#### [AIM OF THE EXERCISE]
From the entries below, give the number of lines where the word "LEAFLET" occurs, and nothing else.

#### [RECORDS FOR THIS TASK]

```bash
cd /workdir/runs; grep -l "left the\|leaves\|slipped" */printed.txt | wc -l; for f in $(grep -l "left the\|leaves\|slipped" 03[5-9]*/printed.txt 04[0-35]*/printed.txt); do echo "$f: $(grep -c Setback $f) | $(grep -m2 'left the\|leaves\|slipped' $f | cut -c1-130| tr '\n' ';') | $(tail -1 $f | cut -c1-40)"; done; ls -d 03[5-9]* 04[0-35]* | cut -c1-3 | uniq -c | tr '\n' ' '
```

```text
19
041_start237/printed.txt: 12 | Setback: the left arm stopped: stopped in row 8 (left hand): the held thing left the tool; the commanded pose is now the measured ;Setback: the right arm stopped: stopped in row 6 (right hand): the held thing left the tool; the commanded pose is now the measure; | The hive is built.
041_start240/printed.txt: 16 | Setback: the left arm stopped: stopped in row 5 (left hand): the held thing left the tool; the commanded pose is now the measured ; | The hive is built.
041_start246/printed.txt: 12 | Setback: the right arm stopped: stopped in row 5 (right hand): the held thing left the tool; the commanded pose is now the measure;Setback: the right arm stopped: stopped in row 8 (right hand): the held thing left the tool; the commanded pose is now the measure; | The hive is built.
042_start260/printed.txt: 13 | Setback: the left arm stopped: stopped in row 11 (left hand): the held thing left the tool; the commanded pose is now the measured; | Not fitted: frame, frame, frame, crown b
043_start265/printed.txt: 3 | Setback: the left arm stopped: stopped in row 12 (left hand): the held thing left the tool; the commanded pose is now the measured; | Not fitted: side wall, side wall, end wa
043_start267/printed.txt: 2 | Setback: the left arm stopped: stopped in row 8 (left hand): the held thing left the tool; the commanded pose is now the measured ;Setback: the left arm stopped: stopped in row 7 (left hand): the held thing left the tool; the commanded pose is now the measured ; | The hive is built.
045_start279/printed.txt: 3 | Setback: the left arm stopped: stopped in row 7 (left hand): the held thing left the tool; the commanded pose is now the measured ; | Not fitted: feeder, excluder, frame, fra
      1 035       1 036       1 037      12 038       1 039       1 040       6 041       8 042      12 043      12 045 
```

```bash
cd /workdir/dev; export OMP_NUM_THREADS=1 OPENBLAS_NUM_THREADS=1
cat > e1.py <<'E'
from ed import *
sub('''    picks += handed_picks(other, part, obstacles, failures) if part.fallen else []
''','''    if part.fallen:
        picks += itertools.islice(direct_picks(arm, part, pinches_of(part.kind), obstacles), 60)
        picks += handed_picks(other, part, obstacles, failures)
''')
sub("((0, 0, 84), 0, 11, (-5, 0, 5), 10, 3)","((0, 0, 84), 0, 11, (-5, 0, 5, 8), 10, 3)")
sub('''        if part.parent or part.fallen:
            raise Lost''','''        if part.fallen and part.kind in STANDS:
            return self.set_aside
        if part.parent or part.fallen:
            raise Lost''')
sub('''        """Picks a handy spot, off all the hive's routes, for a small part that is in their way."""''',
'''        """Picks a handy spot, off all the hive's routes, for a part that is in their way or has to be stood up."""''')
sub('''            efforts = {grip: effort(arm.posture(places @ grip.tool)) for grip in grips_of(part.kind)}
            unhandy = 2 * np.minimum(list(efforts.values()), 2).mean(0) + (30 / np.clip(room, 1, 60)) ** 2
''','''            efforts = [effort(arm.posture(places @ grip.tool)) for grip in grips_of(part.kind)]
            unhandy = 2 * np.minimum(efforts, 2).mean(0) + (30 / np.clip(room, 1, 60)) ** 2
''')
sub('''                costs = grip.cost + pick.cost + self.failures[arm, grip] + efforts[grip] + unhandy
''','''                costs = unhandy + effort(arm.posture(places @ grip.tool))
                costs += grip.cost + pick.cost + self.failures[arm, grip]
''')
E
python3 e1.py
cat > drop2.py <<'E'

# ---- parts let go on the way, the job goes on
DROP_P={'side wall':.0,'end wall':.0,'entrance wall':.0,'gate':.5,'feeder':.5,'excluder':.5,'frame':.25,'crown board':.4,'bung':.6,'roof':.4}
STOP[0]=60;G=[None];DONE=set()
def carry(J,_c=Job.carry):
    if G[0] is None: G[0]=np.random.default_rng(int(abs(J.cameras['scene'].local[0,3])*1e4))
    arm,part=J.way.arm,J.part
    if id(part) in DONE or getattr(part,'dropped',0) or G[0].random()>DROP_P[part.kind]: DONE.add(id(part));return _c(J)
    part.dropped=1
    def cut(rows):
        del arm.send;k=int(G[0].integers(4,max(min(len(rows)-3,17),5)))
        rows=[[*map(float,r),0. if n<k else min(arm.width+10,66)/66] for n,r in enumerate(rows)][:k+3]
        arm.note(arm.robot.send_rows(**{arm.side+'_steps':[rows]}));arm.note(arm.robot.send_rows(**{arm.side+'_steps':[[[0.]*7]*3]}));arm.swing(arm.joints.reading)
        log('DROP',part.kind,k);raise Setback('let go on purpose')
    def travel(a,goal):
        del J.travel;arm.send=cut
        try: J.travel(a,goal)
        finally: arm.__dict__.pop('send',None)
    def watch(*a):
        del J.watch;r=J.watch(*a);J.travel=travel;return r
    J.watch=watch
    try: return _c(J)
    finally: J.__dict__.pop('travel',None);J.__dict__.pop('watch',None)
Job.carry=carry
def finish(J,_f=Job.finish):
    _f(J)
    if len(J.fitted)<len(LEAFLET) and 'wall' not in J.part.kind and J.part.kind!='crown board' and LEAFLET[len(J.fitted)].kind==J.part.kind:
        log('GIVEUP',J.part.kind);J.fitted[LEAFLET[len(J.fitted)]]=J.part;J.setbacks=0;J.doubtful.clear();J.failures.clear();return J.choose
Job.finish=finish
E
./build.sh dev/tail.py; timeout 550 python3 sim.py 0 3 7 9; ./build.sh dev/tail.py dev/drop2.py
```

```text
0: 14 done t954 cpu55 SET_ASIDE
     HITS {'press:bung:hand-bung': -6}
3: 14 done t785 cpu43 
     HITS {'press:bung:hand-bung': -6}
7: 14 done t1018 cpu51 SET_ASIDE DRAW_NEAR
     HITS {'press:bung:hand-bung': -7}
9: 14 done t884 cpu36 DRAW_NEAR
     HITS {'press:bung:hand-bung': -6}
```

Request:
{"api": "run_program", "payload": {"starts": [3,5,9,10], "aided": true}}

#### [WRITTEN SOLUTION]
2